El carpintero
que había contratado para que me ayudara a reparar una vieja granja acababa de
finalizar su primer día de trabajo. Su cortadora eléctrica se había dañado,
haciéndole perder una hora de trabajo, y su viejo camión se negaba a arrancar.
Mientras lo
llevaba a su casa, permaneció en silencio. Cuando llegamos, me invitó a conocer
a su familia.

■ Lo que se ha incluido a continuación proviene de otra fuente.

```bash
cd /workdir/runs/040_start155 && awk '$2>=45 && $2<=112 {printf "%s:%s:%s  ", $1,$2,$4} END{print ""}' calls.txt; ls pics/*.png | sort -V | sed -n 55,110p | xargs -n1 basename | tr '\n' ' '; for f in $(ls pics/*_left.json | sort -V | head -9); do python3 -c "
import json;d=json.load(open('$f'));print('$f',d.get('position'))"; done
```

Mientras nos dirigíamos a la puerta, se detuvo brevemente frente
a un pequeño árbol y tocó las puntas de las ramas con ambas manos.
Cuando se
abrió la puerta, ocurrió una sorprendente transformación. Su bronceada cara
estaba plena de sonrisas. Abrazó a sus dos pequeños hijos y le dio un beso
entusiasta a su esposa.
De regreso me
acompañó hasta el carro. Cuando pasamos cerca del árbol, sentí curiosidad y le
pregunté acerca de lo que lo había visto hacer un rato antes.
“Este es mi árbol de
problemas —contestó— . Sé que no puedo evitar tener problemas en el
trabajo, pero una cosa es segura: los
problemas no pertenecen a la casa, ni a mi esposa, ni a mis hijos. Así que
simplemente los cuelgo en el árbol cada noche cuando llego a casa, y en la
mañana los recojo otra vez. Lo divertido
—dijo sonriendo— es que cuando salgo a recogerlos, no hay tantos como los que
recuerdo haber colgado la noche anterior”.